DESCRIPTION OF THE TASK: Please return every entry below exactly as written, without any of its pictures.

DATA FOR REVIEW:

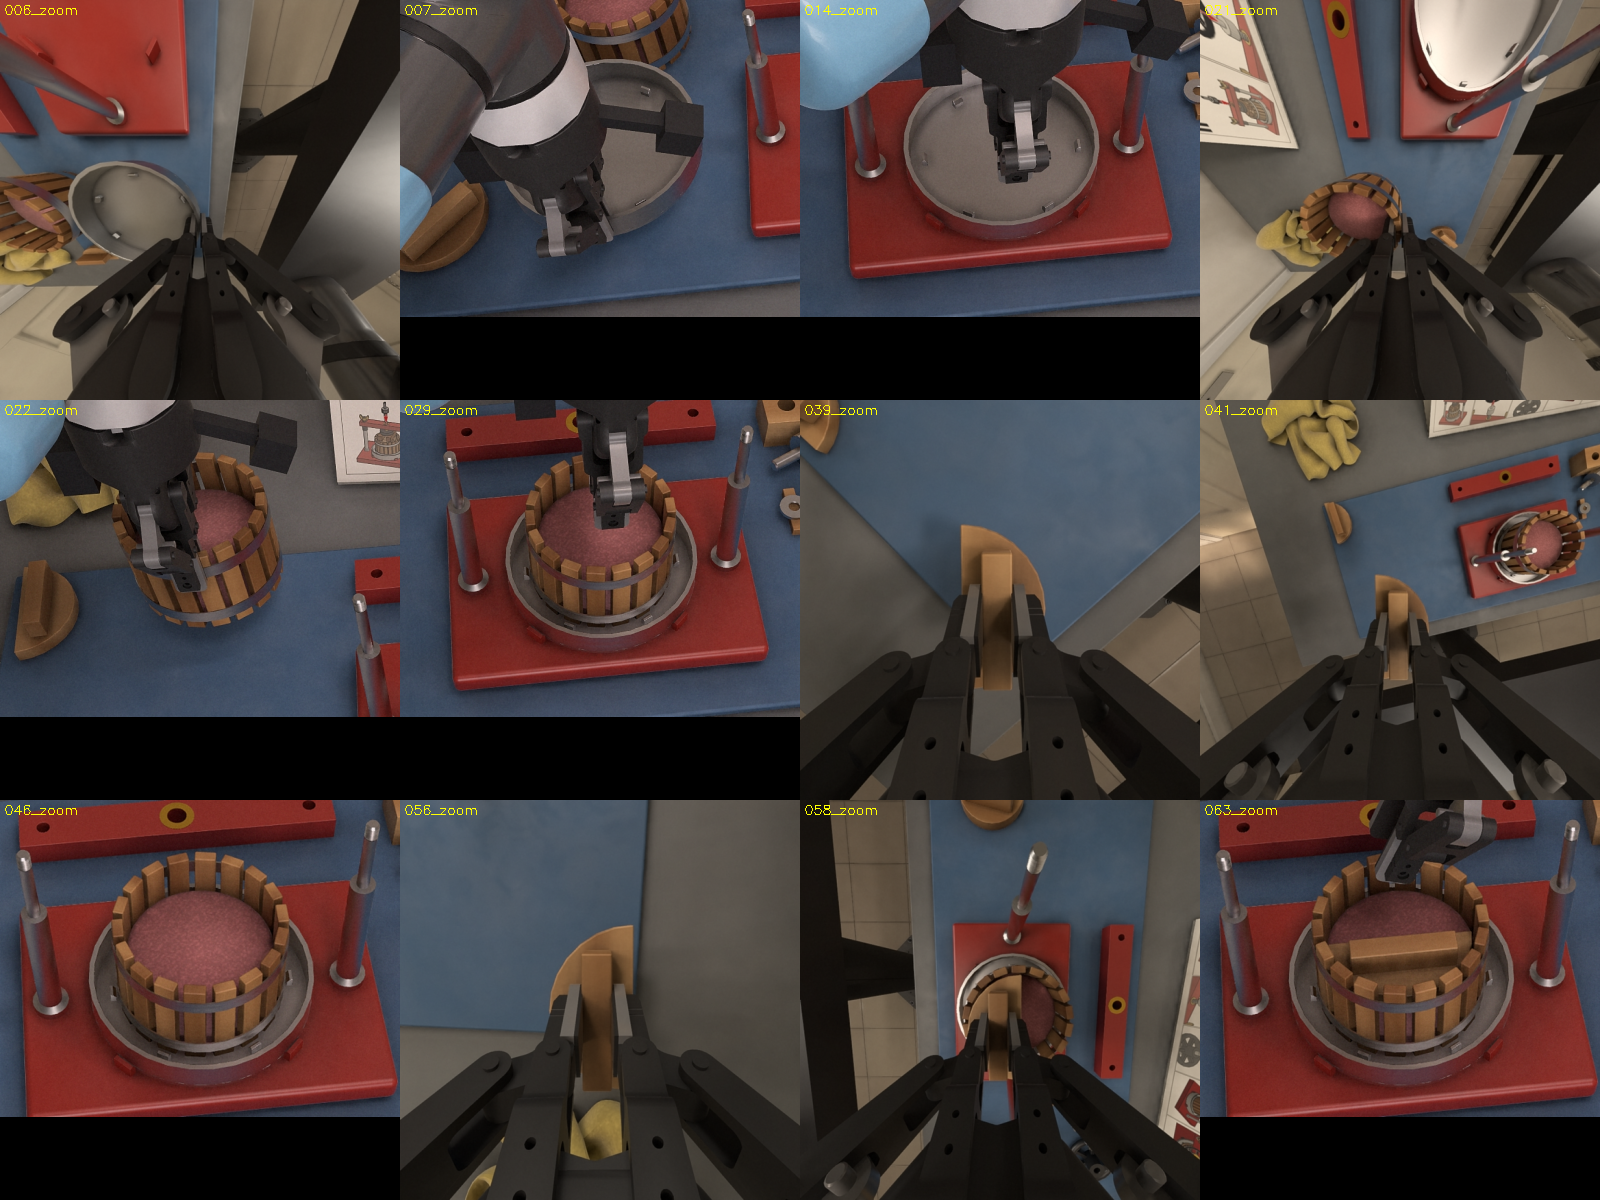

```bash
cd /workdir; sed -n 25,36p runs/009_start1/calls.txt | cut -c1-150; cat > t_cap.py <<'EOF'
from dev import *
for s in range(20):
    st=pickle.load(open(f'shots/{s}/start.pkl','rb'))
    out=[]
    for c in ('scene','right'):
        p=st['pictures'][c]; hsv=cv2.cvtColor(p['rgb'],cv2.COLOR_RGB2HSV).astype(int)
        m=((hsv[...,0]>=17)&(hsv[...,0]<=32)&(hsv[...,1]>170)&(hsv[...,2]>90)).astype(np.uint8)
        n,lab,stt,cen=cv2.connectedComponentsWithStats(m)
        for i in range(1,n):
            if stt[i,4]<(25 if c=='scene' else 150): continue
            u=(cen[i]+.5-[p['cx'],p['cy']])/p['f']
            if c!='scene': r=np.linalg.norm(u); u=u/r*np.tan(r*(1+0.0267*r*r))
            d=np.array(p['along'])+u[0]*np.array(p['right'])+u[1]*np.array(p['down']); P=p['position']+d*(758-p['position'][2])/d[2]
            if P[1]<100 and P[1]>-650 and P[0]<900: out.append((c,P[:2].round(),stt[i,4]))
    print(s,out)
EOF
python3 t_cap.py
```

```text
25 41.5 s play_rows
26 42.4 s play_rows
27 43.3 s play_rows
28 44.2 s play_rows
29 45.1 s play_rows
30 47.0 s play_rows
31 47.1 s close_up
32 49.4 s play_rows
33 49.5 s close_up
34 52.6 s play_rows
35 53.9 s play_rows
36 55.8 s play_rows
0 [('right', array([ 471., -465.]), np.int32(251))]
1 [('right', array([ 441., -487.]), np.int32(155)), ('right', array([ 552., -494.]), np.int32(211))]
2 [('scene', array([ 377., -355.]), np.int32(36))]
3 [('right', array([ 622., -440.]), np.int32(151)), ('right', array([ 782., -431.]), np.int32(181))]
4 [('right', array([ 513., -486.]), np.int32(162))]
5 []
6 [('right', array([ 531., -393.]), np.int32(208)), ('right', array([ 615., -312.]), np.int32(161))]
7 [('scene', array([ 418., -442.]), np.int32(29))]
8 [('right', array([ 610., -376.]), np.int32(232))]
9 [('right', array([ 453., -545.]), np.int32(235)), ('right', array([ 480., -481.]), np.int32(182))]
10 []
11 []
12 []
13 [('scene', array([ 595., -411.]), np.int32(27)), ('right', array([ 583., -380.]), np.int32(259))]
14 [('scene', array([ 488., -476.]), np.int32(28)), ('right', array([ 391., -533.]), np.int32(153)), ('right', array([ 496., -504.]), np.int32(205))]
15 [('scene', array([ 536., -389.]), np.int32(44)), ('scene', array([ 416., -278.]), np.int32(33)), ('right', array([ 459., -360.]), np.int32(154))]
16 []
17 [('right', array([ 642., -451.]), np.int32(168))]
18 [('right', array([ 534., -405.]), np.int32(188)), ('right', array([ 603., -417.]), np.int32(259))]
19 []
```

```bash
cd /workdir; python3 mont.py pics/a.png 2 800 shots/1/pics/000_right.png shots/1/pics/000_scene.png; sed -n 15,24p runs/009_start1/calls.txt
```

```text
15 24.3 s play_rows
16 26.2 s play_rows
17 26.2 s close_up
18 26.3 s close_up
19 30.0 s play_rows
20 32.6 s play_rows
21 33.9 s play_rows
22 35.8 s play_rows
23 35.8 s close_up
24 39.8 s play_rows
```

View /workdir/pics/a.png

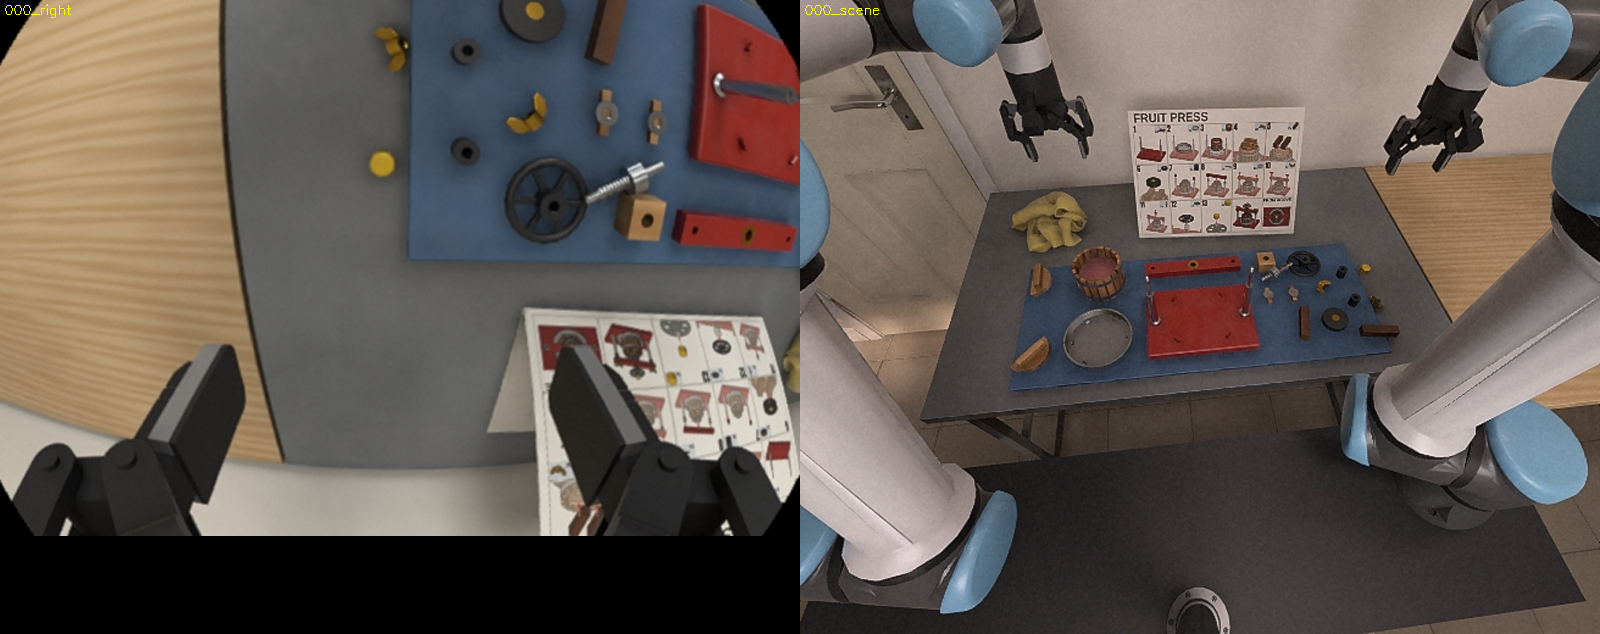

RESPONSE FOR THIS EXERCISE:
```bash
cd /workdir; sed -n 25,36p runs/009_start1/calls.txt | cut -c1-150; cat > t_cap.py <<'EOF'
from dev import *
for s in range(20):
    st=pickle.load(open(f'shots/{s}/start.pkl','rb'))
    out=[]
    for c in ('scene','right'):
        p=st['pictures'][c]; hsv=cv2.cvtColor(p['rgb'],cv2.COLOR_RGB2HSV).astype(int)
        m=((hsv[...,0]>=17)&(hsv[...,0]<=32)&(hsv[...,1]>170)&(hsv[...,2]>90)).astype(np.uint8)
        n,lab,stt,cen=cv2.connectedComponentsWithStats(m)
        for i in range(1,n):
            if stt[i,4]<(25 if c=='scene' else 150): continue
            u=(cen[i]+.5-[p['cx'],p['cy']])/p['f']
            if c!='scene': r=np.linalg.norm(u); u=u/r*np.tan(r*(1+0.0267*r*r))
            d=np.array(p['along'])+u[0]*np.array(p['right'])+u[1]*np.array(p['down']); P=p['position']+d*(758-p['position'][2])/d[2]
            if P[1]<100 and P[1]>-650 and P[0]<900: out.append((c,P[:2].round(),stt[i,4]))
    print(s,out)
EOF
python3 t_cap.py
```

```text
25 41.5 s play_rows
26 42.4 s play_rows
27 43.3 s play_rows
28 44.2 s play_rows
29 45.1 s play_rows
30 47.0 s play_rows
31 47.1 s close_up
32 49.4 s play_rows
33 49.5 s close_up
34 52.6 s play_rows
35 53.9 s play_rows
36 55.8 s play_rows
0 [('right', array([ 471., -465.]), np.int32(251))]
1 [('right', array([ 441., -487.]), np.int32(155)), ('right', array([ 552., -494.]), np.int32(211))]
2 [('scene', array([ 377., -355.]), np.int32(36))]
3 [('right', array([ 622., -440.]), np.int32(151)), ('right', array([ 782., -431.]), np.int32(181))]
4 [('right', array([ 513., -486.]), np.int32(162))]
5 []
6 [('right', array([ 531., -393.]), np.int32(208)), ('right', array([ 615., -312.]), np.int32(161))]
7 [('scene', array([ 418., -442.]), np.int32(29))]
8 [('right', array([ 610., -376.]), np.int32(232))]
9 [('right', array([ 453., -545.]), np.int32(235)), ('right', array([ 480., -481.]), np.int32(182))]
10 []
11 []
12 []
13 [('scene', array([ 595., -411.]), np.int32(27)), ('right', array([ 583., -380.]), np.int32(259))]
14 [('scene', array([ 488., -476.]), np.int32(28)), ('right', array([ 391., -533.]), np.int32(153)), ('right', array([ 496., -504.]), np.int32(205))]
15 [('scene', array([ 536., -389.]), np.int32(44)), ('scene', array([ 416., -278.]), np.int32(33)), ('right', array([ 459., -360.]), np.int32(154))]
16 []
17 [('right', array([ 642., -451.]), np.int32(168))]
18 [('right', array([ 534., -405.]), np.int32(188)), ('right', array([ 603., -417.]), np.int32(259))]
19 []
```

```bash
cd /workdir; python3 mont.py pics/a.png 2 800 shots/1/pics/000_right.png shots/1/pics/000_scene.png; sed -n 15,24p runs/009_start1/calls.txt
```

```text
15 24.3 s play_rows
16 26.2 s play_rows
17 26.2 s close_up
18 26.3 s close_up
19 30.0 s play_rows
20 32.6 s play_rows
21 33.9 s play_rows
22 35.8 s play_rows
23 35.8 s close_up
24 39.8 s play_rows
```

View /workdir/pics/a.png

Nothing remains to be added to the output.